The Family That Films Together: Robert, Racer, and Rebel Rodriguez on Hypnotic

The moviemaking dynasty proves the value of working from home

Ben Affleck in Hypnotic, the new mindbending thriller from Robert Rodriguez and family. (Image Courtesy of Troublemaker Studios/Solstice Studios)

Robert Rodriguez made his reputation as an enfant terrible of '90s indie cinema. But as he sits on the sound stage at Troublemaker, the studio he built in East Austin, with two of his filmmaker sons, it's clear that he's now the pater familias of Austin moviemaking.

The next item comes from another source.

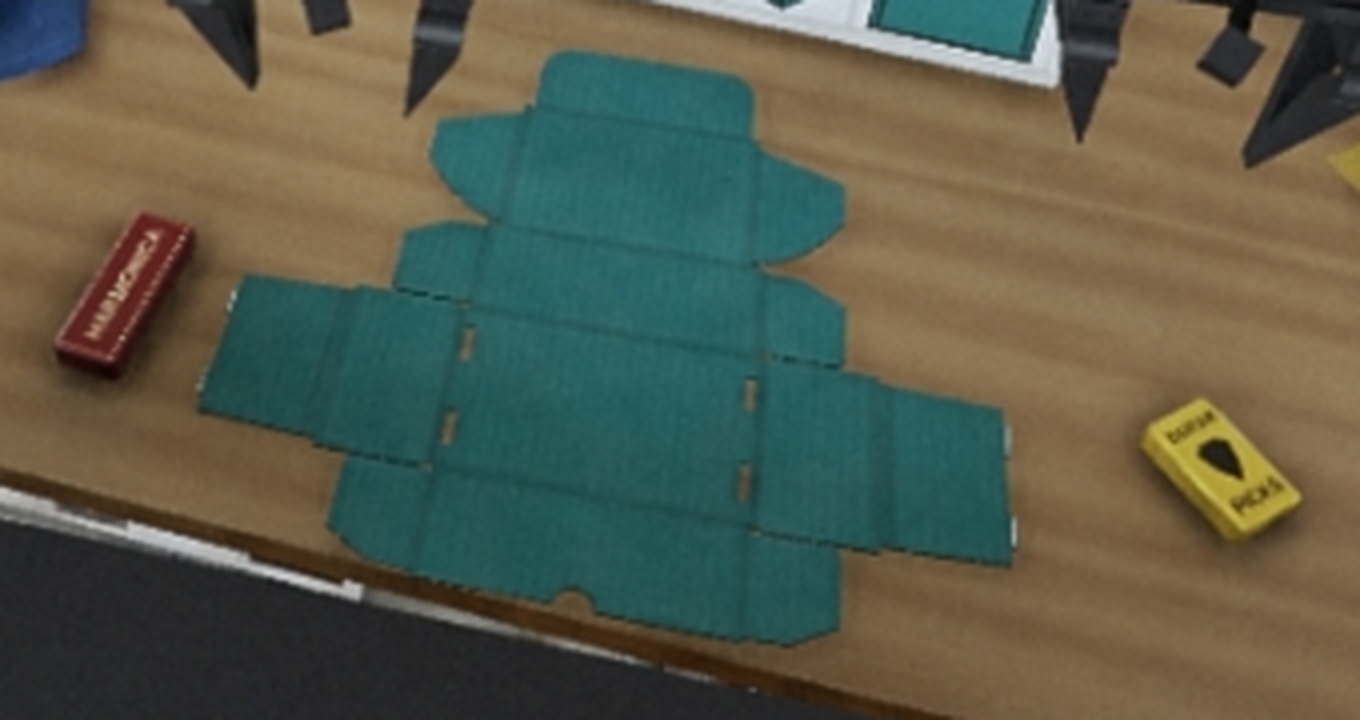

His newest film, Hypnotic, is truly a family affair. Not only did Robert write and direct, but Racer produced (his second feature credit after 2020's Netflix smash, We Can Be Heroes), while Rebel's back as composer after Heroes and Robert's 2018 secret project, Red 11. “There was no transition from drawing on the floor of the living room, “ Rebel said, “to drawing concept art for Shark Boy and Lava Girl and coming up with ideas in the pool. We were still just swimming and drawing.”

“There was no transition from drawing on the floor of the living room to drawing concept art for Shark Boy and Lava Girl” – Rebel Rodriguez
“It was just hanging out with Dad,” added Racer.

“Except now they were getting paid for it,” beamed the proud father.

For Robert, not having family around while he’s working would be weird. “I’ve always worked out of the house since Desperado. There was no separation between work and play and family life. I did that so that I could always be having fun with my family. I didn’t want to go to work. Who wants to go to work when there’s these fun kids around?”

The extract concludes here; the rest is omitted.